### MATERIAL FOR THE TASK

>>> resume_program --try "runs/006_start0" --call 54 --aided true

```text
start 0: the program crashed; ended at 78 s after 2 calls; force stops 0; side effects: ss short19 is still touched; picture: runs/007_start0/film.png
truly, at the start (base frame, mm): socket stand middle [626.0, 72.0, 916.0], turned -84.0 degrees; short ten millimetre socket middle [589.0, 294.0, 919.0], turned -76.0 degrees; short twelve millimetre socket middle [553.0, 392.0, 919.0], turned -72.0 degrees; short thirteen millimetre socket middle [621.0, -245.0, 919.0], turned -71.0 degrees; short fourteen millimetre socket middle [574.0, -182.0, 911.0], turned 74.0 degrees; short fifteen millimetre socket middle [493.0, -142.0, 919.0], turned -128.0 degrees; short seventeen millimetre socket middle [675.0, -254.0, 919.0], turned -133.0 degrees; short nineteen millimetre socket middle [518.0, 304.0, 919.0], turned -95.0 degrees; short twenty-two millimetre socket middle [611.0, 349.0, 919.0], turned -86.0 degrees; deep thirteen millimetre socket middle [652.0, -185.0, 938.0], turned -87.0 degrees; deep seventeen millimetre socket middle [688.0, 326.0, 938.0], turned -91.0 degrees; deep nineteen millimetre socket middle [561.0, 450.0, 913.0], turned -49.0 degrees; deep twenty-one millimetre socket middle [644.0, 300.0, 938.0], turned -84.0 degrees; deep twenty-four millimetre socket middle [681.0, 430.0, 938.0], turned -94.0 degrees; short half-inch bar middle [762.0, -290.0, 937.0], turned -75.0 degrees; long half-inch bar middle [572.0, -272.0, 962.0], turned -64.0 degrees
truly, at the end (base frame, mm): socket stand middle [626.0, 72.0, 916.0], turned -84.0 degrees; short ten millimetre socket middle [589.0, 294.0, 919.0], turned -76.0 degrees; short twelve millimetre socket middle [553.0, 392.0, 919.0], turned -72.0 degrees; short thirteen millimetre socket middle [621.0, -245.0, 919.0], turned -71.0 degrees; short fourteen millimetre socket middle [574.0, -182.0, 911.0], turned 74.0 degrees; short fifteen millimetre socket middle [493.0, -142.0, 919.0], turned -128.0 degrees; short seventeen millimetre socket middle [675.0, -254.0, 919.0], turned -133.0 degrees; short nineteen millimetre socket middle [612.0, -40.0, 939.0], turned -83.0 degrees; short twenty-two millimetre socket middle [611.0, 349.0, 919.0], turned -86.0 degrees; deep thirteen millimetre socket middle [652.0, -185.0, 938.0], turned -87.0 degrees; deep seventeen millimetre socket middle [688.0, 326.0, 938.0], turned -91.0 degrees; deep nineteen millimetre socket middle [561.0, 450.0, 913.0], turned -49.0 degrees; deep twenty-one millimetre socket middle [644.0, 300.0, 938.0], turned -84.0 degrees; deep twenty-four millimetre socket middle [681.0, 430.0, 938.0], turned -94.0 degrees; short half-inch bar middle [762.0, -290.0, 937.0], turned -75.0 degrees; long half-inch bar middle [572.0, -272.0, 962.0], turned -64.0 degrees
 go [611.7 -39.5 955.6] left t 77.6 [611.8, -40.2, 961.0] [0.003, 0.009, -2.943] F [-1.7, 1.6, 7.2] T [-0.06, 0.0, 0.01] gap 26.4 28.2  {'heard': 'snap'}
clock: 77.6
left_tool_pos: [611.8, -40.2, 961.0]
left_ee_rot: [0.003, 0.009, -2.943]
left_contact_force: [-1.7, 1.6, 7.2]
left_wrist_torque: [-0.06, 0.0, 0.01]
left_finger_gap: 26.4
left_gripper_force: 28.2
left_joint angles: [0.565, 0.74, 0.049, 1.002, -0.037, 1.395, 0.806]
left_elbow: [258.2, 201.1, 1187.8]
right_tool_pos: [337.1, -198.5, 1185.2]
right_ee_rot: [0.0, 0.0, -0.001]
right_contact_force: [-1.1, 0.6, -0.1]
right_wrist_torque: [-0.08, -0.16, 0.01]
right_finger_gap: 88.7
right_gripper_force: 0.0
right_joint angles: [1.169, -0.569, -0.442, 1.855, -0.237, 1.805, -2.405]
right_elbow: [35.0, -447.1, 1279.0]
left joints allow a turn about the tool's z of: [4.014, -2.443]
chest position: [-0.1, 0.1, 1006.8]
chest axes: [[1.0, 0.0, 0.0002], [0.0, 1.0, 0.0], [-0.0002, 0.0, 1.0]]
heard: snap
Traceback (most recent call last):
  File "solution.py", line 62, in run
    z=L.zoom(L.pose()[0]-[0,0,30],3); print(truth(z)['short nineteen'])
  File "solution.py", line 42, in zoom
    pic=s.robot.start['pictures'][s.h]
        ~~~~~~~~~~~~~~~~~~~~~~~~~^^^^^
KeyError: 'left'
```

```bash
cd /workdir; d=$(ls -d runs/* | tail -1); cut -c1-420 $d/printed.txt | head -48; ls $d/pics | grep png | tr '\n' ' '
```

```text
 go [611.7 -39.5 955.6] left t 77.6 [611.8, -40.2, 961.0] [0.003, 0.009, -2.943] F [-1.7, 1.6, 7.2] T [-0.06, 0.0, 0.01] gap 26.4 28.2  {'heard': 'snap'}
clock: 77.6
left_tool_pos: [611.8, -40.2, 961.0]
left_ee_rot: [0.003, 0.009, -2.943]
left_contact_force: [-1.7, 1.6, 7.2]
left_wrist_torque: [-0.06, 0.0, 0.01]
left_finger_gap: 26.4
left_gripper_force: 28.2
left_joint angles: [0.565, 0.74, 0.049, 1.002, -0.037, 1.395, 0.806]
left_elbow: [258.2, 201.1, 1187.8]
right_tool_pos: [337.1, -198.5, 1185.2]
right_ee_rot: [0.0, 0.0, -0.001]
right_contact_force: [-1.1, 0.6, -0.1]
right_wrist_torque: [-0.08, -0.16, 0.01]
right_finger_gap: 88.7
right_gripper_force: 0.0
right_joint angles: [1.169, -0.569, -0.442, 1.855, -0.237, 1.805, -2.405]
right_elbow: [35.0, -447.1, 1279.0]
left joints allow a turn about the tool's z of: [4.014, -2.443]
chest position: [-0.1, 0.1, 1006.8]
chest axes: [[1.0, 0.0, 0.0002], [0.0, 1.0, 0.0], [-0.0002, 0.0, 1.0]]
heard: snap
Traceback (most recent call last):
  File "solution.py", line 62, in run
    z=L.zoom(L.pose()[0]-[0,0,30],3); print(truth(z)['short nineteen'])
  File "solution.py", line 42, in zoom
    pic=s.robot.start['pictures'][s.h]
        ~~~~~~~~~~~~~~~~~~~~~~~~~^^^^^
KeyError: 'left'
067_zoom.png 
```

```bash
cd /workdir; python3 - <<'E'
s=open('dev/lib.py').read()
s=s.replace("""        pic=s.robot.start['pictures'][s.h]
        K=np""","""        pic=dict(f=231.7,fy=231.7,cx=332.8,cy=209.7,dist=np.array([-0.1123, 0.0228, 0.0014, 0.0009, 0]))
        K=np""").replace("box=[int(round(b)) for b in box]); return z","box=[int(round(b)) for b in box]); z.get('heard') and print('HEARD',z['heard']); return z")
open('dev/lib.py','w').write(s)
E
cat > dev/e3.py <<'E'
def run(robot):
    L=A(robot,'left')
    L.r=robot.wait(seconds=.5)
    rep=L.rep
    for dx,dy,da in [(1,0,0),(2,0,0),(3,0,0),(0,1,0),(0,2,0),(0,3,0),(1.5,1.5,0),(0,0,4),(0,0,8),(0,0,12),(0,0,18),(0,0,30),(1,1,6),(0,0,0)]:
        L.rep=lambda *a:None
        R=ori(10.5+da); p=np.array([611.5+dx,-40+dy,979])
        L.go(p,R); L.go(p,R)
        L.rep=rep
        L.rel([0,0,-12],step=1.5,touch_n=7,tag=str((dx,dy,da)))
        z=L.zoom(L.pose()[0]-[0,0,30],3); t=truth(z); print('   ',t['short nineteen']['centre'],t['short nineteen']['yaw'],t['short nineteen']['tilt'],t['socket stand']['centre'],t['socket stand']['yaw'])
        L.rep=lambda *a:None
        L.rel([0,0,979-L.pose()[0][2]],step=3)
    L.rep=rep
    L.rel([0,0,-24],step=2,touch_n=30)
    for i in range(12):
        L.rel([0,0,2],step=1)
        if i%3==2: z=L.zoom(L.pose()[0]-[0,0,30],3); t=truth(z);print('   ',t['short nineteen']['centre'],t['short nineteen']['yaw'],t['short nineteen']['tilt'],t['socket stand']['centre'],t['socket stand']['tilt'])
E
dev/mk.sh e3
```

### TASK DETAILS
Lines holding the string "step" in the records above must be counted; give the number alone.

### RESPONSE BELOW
4